If you have tears, prepare to shed them now. Should the UK’s tax-savvy entrepreneurs be made to pay more, then they will all flee the country. Well, you can hardly blame a trade body for sticking up for its trade, but the pre-emptive strike from the British Private Equity & Venture Capital Association to the hint of reforms to capital gains tax is, like so many of its members, a bit rich.
The real gravy in the private equity game is the so-called “carried interest”, essentially a punt on a deal turning out as good as hoped, and which can yield multiples of the six-figure basic salaries that come up with the rations for participants. Carried interest is treated as capital gain, rather than income, and so is taxed at 28%, rather than the 45% top rate of income tax.
Apparently, the boundary between income and capital tax rates “is conceptually drawn in the right place,” in the opinion of the BVCA in a private paper. Others disagreed. The Financial Times’ report of it this week produced 435 responses, mostly varying from slightly cross to spitting tacks. As some of them pointed out, to call carried interest a capital gain is something of a stretch, since there is often no capital at risk in the first place.
The BVCA is right to be apprehensive about whether the Office of Tax Simplification will look hard at the treatment of this clear anomaly, since the chancellor will know all about it from his time in the City. The practice is often dressed up as an incentive for entrepreneurs to take big risks in the hope of creating valuable businesses, but much more frequently is a pass-the-parcel game between private equity groups, using state-of-the-art financial engineering.
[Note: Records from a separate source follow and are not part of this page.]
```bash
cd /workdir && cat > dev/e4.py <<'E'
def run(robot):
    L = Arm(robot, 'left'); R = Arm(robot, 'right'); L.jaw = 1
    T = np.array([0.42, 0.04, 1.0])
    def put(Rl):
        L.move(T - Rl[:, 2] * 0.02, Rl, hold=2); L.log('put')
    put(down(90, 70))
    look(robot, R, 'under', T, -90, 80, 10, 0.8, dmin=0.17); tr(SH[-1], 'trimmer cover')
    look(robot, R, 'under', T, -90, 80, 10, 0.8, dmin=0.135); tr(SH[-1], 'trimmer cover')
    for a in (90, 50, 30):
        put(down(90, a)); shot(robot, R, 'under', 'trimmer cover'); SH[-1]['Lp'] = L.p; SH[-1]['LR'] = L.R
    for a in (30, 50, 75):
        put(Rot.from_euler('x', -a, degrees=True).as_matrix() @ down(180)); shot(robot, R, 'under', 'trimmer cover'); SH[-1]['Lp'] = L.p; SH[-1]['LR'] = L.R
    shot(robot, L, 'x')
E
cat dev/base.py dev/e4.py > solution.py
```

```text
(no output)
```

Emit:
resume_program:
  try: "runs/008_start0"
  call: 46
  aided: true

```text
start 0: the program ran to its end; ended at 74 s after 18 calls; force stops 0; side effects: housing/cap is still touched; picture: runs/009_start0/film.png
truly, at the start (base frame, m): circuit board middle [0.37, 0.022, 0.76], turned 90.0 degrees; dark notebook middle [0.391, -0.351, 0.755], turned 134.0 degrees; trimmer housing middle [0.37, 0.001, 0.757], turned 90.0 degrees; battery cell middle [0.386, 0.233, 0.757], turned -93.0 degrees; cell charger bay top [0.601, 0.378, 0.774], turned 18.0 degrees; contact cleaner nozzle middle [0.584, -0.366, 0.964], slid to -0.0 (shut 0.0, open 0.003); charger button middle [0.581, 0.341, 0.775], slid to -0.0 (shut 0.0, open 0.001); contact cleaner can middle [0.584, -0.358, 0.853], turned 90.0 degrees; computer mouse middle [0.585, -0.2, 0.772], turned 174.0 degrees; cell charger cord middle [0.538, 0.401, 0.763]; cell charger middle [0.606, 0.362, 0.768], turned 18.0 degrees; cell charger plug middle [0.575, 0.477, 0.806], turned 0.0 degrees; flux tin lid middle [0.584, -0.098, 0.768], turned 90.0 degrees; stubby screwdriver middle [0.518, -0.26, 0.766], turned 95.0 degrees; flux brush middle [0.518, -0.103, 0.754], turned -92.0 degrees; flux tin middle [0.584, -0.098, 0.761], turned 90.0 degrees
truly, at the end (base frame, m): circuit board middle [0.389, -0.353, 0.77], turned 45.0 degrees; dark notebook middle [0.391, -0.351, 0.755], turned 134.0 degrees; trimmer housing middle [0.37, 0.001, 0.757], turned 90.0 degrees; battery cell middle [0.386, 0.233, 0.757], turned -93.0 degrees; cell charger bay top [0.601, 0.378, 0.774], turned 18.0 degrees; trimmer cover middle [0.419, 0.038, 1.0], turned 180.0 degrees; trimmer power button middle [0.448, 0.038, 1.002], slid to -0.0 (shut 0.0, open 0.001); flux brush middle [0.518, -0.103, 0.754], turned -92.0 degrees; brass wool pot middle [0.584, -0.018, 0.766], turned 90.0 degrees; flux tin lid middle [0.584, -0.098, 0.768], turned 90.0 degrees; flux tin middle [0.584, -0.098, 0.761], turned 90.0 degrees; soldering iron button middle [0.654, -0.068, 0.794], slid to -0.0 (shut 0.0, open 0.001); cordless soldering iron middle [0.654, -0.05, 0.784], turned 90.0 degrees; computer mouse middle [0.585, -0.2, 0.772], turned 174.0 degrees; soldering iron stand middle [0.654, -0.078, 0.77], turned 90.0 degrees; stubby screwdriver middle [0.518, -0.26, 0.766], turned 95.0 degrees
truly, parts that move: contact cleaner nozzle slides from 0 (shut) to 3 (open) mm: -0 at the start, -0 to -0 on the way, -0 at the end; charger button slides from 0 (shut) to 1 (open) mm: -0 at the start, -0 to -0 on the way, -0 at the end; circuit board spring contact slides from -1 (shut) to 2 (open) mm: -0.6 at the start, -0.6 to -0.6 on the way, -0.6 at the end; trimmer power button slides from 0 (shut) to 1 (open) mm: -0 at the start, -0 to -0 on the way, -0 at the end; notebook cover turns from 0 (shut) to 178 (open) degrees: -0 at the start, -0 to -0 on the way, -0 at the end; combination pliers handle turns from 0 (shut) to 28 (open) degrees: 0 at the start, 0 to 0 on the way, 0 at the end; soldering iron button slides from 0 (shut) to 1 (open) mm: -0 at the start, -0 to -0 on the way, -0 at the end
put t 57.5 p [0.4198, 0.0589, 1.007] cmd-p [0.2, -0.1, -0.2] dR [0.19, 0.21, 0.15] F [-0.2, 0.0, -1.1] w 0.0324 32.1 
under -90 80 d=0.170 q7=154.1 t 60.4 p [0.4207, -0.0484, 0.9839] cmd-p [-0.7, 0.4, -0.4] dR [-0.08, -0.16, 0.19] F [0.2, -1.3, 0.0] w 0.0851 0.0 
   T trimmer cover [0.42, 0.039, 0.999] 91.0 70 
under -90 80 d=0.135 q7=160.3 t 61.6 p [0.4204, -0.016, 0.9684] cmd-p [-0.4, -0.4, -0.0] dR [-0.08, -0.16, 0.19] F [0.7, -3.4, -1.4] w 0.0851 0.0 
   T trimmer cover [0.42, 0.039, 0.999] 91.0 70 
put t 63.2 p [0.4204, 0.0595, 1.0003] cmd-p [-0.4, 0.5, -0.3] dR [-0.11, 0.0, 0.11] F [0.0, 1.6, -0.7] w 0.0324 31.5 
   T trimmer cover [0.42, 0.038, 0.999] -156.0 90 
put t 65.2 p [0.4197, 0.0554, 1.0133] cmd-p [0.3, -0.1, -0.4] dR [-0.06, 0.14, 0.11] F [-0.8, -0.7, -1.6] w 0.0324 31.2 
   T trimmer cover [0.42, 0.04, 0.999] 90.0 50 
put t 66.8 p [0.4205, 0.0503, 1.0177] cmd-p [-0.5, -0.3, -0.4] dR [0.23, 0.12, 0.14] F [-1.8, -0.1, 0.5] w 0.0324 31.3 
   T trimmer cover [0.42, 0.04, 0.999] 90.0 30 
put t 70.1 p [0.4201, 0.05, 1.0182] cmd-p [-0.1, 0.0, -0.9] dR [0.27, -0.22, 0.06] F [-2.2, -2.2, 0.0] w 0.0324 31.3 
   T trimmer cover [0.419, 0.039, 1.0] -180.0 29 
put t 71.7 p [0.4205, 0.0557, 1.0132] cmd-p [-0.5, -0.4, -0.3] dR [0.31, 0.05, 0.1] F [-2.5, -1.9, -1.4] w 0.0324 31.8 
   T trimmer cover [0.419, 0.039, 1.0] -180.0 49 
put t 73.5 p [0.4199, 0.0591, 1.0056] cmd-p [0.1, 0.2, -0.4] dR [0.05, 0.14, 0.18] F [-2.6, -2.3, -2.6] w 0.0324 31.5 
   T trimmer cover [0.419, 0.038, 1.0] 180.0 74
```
Venture Capital Trusts, which really do back small businesses, are of little interest to the private equity kings.
The BVCA made similar arguments about damage when the rate on carried interest was raised from 18% to 28%. Since then, the industry has boomed. Today. the challenge for most private equity groups is finding suitable homes for their “dry powder”, capital committed for them to invest. If ever there was a suitable moment to deal with this anomaly, now is surely it.
The Help To Buy con trick
Look, we’ve got it all wrong on Help to Buy. Some of us uncharitable writers dubbed it Help to Buy Builders’ Yachts, as the subsidy allowed them to double their profit margins on new houses sold under the scheme. But it seems everyone can be a winner.
Homes England, the government agency in charge, has advanced £16bn since that nice George Osborne started the scheme in 2013. Apparently, it will recoup all that money by 2032, and make a profit for the taxpayer by the time all the loans have been paid off in 2048.
This is truly magical economics: 272,852 happy homeowners up to last March, builders becoming rich beyond the dreams of avarice, and a profit for the taxpayer. What could possibly go wrong? Ah, say those spoilsports at the National Audit Office, what if house prices are not, after all, on a stairway to heaven? They worry that homeowners could find the house worth less than the debt they (and it) carry, and that the taxpayer “could lose out significantly.”
Greg Fitzgerald is the veteran brought in to rescue Bovis Homes from its own incompetence. He changed the company name to Vistry, and this week revealed the first results of his management, but he told The Times: “This will be my first downturn, if it ever turns into one on the housing side, where the government has a huge stake in the housebuilding market.”
Second hand sales do not attract HTB, so will the secondhand buyers pay up? Who will homeowners who have effectively paid a premium going to blame if negative equity looms? The answer, of course, is the government. We have come so far down this road that the political cost of allowing the much-needed bear market in housing is always going to be too great. Or, as Mr Fitzgerald puts it: “I just question whether the entire housing market is too big to fail.”
Alors Aviva!
There are, according to Les Echoes, three serious buyers for the French businesses of Aviva, the insurance company that has successfully resisted all efforts to make it perform. The shares have twitched up this week on the hope that this time it’s different.
Well, maybe. The serious buyers will, we hope, have done their homework on a young man called Max-Hervé George. If they have not, they might like to look at Dan McCrum’s interview in the FT. Mr George, you see, has the ability to trade today on yesterday’s prices, thus allowing him a guaranteed profit.
This is a hangover from a different era, where his father spotted the potential in the Fixed Price Arbitrage Life Insurance contract offered by a company that was subsequently absorbed into Aviva France. The contract allowed investors to switch from one fund to another at week-old prices.
Running it is a full-time job, since Aviva has made the process as difficult as possible, up to and including law suits, but there seems no limit to the (risk-free) returns his contract could bring him. It is well past the point of negotiating a suitable settlement for his money machine, but better late than never.